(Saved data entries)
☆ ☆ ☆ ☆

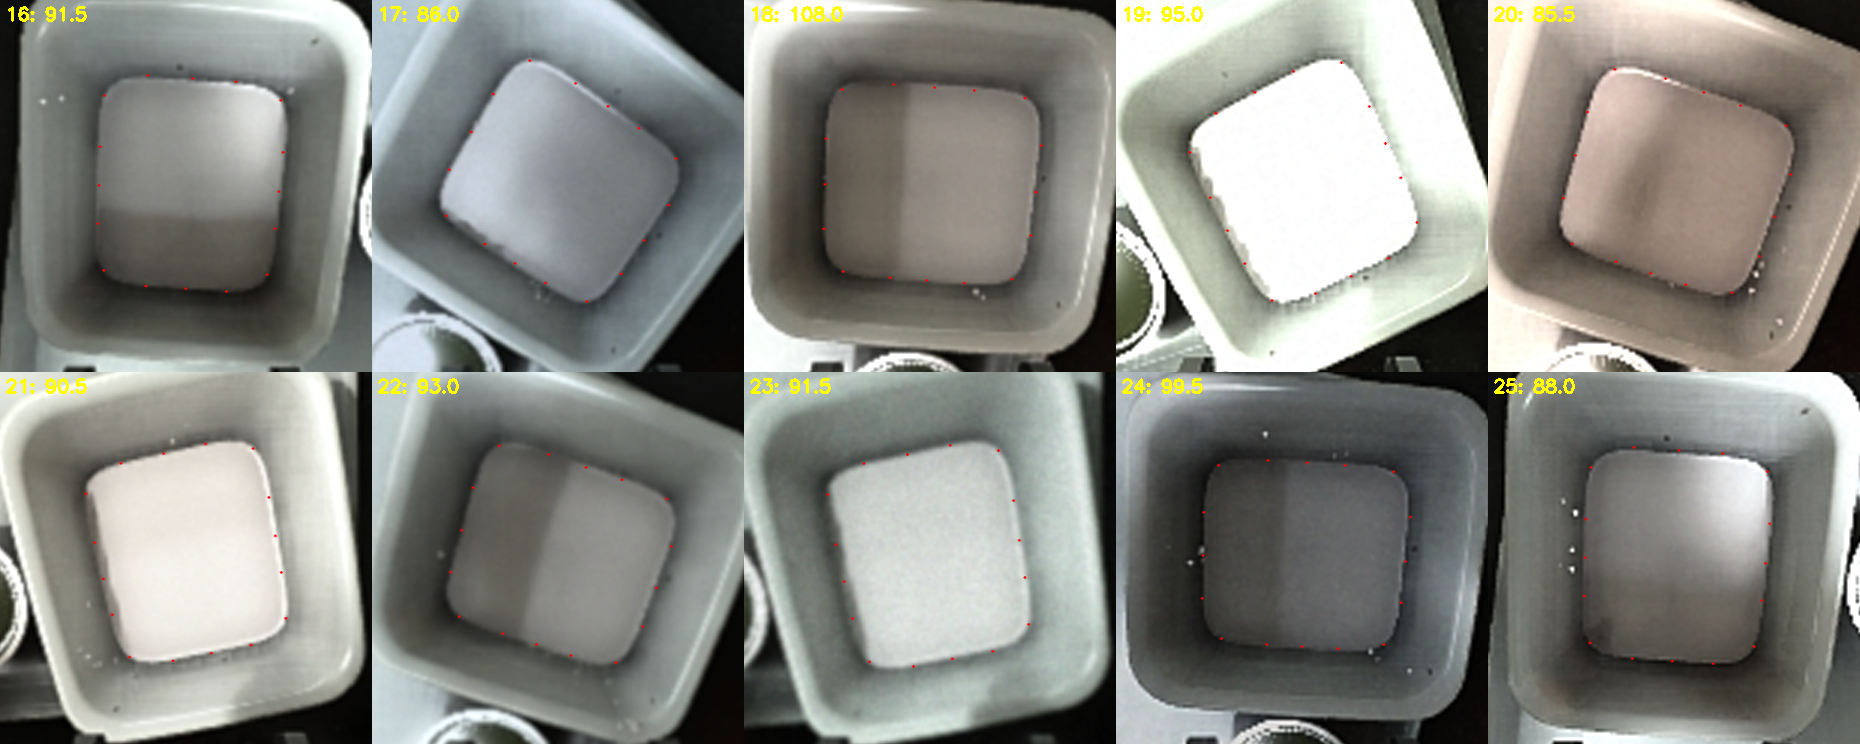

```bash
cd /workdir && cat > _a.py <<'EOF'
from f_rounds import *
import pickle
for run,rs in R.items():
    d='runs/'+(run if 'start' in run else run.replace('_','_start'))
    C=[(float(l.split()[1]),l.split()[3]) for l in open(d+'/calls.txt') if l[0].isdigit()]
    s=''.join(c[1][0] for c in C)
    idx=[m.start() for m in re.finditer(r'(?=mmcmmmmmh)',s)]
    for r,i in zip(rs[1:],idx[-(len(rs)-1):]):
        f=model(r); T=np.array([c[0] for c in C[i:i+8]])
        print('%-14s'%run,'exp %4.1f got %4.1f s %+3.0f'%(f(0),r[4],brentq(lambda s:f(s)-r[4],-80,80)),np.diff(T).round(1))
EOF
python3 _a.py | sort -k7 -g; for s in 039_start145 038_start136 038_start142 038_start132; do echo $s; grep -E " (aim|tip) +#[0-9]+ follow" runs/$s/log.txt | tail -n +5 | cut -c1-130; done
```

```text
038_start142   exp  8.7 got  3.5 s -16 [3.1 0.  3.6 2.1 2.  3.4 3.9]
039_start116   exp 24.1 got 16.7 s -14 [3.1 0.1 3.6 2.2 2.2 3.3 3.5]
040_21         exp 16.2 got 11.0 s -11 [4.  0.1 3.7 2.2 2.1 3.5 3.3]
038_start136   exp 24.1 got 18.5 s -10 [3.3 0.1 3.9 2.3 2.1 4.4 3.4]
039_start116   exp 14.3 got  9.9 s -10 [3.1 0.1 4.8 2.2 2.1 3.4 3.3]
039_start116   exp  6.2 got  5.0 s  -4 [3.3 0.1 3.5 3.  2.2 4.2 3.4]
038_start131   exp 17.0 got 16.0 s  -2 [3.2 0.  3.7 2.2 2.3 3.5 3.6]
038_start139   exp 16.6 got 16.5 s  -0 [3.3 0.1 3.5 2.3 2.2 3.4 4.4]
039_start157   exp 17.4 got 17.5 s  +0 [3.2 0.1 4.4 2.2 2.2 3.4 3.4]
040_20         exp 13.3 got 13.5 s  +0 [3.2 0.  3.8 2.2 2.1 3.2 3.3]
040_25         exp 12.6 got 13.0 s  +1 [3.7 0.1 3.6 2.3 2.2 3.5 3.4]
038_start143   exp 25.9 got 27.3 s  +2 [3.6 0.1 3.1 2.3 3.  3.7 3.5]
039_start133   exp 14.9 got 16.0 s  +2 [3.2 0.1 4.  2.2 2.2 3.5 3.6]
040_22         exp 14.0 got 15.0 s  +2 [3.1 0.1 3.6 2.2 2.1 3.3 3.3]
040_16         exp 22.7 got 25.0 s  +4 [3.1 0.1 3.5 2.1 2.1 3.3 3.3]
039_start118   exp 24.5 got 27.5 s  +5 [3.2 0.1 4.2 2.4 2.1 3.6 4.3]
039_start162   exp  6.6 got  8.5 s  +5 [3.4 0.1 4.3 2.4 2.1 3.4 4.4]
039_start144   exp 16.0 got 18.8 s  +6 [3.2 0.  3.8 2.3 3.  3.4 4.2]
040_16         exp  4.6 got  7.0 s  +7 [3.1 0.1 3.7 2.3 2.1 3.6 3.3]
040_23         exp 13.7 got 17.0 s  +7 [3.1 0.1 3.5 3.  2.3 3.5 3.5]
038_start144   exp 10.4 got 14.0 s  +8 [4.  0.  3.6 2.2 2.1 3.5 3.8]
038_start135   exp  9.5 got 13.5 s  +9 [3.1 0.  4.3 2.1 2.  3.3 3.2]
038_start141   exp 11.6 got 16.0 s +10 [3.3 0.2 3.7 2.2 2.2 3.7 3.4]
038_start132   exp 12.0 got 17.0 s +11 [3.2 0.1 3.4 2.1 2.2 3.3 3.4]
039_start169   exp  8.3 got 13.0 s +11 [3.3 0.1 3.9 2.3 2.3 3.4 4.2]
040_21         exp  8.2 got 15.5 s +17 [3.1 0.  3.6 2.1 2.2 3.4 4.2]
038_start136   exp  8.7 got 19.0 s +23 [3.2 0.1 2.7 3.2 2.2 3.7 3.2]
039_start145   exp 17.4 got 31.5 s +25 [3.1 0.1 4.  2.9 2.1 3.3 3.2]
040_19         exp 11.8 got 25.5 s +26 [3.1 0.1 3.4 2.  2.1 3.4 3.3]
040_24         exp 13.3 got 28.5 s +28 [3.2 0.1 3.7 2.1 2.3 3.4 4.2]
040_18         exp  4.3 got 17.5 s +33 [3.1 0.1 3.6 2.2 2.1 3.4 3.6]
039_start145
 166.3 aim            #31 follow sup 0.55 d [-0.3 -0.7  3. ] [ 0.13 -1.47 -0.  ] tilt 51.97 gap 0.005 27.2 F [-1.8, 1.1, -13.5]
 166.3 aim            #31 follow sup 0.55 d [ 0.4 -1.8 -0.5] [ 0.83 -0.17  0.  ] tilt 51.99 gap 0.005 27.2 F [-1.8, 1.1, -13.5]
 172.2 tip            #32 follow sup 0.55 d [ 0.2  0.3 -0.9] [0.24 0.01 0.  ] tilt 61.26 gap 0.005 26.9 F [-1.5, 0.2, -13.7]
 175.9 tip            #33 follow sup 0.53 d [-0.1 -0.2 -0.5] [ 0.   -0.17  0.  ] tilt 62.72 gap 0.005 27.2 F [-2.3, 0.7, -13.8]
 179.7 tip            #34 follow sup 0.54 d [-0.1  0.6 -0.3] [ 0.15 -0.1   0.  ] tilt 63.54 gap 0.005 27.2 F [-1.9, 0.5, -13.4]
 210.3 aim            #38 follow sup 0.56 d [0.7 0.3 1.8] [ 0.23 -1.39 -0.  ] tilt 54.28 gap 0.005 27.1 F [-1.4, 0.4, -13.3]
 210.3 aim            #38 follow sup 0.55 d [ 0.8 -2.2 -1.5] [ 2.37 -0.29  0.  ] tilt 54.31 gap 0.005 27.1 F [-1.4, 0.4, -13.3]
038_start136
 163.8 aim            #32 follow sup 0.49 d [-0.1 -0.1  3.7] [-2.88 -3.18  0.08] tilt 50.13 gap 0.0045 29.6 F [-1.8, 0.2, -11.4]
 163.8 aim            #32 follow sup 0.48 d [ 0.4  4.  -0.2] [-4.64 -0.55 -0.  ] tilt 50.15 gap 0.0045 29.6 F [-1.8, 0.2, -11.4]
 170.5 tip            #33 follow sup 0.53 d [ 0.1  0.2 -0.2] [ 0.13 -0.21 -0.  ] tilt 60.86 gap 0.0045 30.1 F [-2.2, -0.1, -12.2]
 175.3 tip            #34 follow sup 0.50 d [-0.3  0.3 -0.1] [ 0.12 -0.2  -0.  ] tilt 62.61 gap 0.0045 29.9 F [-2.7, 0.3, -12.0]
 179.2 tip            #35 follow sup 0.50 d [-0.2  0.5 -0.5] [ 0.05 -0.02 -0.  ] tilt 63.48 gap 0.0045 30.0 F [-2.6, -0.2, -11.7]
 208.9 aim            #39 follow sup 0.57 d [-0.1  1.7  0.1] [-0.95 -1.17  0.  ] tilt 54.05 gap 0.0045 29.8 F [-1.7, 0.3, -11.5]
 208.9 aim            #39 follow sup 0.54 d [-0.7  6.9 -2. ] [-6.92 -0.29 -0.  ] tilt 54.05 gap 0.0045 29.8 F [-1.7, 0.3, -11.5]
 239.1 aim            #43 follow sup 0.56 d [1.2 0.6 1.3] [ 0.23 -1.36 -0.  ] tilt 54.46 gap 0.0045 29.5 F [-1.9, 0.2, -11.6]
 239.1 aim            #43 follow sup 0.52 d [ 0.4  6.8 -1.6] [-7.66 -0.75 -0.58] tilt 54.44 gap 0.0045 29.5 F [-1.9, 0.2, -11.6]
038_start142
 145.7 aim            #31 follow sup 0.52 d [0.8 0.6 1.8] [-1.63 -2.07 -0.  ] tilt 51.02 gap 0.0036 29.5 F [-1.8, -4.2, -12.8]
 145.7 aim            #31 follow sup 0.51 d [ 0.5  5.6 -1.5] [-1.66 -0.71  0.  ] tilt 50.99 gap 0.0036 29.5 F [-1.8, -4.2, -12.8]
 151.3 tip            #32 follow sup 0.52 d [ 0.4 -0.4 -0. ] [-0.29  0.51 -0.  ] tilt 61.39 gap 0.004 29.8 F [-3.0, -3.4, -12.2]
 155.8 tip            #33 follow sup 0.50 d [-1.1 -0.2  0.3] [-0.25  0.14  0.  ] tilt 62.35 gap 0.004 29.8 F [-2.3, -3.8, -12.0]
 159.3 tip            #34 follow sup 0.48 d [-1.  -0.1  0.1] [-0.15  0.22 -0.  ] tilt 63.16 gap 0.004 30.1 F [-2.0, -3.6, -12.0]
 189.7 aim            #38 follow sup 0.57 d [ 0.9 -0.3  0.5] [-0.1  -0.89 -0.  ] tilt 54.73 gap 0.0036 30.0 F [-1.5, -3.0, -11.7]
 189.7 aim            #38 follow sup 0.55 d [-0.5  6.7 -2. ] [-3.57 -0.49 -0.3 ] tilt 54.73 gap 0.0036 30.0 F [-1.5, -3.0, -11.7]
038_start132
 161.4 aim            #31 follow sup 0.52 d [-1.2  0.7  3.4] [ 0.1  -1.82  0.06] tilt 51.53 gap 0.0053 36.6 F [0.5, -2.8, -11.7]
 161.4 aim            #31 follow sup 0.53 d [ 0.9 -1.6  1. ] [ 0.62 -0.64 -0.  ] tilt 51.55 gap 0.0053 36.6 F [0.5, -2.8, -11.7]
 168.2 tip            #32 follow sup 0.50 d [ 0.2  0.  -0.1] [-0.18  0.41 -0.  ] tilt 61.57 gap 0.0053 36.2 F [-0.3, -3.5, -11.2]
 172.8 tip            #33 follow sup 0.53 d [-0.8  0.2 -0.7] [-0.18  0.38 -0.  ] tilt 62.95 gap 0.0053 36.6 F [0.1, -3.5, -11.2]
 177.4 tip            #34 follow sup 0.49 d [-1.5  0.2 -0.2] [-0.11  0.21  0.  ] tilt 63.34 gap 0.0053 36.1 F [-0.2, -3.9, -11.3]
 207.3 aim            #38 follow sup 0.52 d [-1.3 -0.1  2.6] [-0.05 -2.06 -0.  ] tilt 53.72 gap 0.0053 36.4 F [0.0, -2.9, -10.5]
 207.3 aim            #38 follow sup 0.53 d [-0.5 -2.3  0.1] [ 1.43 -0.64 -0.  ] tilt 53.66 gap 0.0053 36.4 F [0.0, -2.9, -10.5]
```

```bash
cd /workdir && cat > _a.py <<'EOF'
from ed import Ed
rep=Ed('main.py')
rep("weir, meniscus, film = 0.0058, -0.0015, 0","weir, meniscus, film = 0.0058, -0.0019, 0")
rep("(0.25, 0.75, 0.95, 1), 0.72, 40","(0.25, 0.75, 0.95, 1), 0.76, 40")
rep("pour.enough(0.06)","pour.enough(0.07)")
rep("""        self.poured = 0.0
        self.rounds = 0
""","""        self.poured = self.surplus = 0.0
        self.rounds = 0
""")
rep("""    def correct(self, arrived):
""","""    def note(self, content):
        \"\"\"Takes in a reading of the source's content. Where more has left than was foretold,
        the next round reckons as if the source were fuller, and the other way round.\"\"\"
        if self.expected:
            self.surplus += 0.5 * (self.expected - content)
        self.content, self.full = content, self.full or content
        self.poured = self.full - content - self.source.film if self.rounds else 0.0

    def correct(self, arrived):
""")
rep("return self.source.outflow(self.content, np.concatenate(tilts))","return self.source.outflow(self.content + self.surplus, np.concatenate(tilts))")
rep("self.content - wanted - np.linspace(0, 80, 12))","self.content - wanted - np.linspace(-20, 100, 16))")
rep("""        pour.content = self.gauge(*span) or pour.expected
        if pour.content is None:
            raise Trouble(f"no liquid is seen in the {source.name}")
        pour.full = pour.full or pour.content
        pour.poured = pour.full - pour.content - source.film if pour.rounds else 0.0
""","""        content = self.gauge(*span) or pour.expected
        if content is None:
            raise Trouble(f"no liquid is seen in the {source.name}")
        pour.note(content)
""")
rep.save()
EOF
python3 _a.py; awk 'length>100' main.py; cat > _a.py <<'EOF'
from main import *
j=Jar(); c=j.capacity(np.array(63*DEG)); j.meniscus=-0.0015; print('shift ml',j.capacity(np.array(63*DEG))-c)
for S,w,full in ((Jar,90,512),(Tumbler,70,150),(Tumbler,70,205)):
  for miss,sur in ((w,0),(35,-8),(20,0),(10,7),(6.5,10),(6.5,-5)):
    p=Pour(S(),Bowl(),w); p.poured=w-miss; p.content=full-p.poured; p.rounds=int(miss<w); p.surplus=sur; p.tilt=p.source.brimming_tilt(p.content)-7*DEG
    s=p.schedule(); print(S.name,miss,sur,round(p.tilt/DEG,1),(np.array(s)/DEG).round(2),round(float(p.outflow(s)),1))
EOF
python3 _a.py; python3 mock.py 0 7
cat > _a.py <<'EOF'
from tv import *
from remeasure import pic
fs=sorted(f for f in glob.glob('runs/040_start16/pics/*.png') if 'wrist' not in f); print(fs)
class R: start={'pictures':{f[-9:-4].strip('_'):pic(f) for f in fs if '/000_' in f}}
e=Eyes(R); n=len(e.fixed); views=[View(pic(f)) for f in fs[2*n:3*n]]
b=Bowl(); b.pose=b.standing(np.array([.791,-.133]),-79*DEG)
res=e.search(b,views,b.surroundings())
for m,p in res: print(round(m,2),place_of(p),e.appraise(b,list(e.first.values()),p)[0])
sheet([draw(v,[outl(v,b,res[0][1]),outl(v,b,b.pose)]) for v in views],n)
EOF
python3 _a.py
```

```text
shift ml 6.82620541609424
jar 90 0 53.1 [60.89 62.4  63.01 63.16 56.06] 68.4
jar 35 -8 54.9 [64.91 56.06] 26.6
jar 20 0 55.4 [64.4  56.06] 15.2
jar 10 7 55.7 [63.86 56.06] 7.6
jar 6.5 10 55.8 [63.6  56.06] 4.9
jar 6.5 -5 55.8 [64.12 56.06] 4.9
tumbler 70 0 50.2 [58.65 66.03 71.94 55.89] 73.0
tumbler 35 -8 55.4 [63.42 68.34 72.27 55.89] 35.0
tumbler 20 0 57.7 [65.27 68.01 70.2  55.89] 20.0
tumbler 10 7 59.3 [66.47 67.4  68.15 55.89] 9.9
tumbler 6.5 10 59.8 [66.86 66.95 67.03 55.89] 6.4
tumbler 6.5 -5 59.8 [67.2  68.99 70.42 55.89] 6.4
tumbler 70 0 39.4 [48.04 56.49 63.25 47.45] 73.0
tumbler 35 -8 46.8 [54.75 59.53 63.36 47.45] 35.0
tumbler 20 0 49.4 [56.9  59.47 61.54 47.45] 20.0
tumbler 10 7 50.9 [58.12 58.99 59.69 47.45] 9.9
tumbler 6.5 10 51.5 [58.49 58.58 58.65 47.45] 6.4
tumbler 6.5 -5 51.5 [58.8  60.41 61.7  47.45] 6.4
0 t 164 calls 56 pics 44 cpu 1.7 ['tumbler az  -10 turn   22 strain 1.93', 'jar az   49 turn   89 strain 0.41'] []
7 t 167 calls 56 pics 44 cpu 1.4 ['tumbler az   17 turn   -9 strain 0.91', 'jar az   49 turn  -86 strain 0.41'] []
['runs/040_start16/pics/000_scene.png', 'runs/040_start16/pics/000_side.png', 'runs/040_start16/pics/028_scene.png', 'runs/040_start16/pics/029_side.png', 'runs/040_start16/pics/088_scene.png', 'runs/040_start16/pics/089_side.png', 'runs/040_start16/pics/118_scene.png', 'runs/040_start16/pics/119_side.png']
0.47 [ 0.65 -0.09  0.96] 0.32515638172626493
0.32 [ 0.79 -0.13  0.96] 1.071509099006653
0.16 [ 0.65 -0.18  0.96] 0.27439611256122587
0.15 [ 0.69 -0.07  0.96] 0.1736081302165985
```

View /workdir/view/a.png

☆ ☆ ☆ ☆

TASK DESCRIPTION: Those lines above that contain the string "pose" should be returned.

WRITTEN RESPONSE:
b=Bowl(); b.pose=b.standing(np.array([.791,-.133]),-79*DEG)
sheet([draw(v,[outl(v,b,res[0][1]),outl(v,b,b.pose)]) for v in views],n)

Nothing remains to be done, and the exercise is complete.